How to Stop AI Hallucinations in Investment Research
The 3 Secrets Nobody Tells You About Using AI
I asked my subscribers one question:
“What’s your biggest challenge with AI- for investing today?”
55% said the same thing: fear of hallucinations.
Here’s the truth:
You can’t eliminate hallucinations completely.
But you can reduce them by 99,99%.
Today, I’ll show you the 3 secrets to have no hallucination in you AI investing process:
Secret #1: Use the Right Model (This alone cuts hallucinations by 70%)
Secret #2: Use the Right Prompts (This constrains what AI can invent)
Secret #3: Use the Right Process (This catches what slips through)
What AI Actually Does (And Why It Hallucinates)
Ideally, AI would work like this:
It checks the annual report
It thinks like an analyst
It runs calculations in the background…
Unfortunately, that’s not what’s happening. Like… not even close.
The real mechanism (simple version)
At its core, an LLM does one thing:
It predicts the next word.
Then the next.
Then the next.
Word by word.
Token by token.
That’s it.
Example: Ask AI about Apple’s pricing power
You type: “Explain Apple’s pricing power”
The LLM does NOT:
Open Apple’s 10-K
Check margins
Verify anything
Instead, it asks internally:
“Given everything I’ve learned about how humans write about businesses, what usually comes next?”
Common patterns it’s seen:
“brand strength”
“ecosystem lock-in”
“switching costs”
“customer loyalty”
So it generates: “Apple has strong pricing power because its brand and ecosystem lock customers in…”
That’s true and it sounds like analysis.
But mechanically, it’s pattern completion, not verification.
And AI writes so well, it’s always very convincing
Where hallucinations come from
Now you ask: “What was Apple’s ROIC in 2013?”
The model isn’t confident about the exact number.
It faces a choice:
Stop and say “I don’t know”
Generate a plausible-looking number
Often, it does the second.
Not to lie.
It just refuses to say ‘I don’t know.’ Like a lot of people we know
This is what we call hallucination:
Confident text that is not grounded in reality.

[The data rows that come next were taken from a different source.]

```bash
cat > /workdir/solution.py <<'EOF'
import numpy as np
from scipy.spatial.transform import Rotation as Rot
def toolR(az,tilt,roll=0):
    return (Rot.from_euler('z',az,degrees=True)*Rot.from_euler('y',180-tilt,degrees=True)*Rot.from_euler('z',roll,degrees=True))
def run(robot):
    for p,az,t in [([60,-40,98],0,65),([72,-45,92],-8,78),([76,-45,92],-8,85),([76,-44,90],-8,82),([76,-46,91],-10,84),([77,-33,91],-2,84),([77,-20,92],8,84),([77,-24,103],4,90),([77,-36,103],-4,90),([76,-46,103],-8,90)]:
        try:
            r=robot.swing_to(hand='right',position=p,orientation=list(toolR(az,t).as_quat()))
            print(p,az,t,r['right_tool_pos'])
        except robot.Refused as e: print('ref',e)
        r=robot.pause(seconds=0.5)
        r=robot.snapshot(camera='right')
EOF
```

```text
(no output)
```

For investors, that’s dangerous.
Now here’s the good news:
AI isn’t useless.
You just need to know the 3 secrets that make hallucinations disappear.
Let’s start with the biggest one.
Secret #1: Use the Right Model
This is the single biggest lever.
Most people use AI in “chat mode” the default setting.
And that’s where 70% of hallucinations come from.
There are different ways to use AI.
Each one has a different impact on hallucinations.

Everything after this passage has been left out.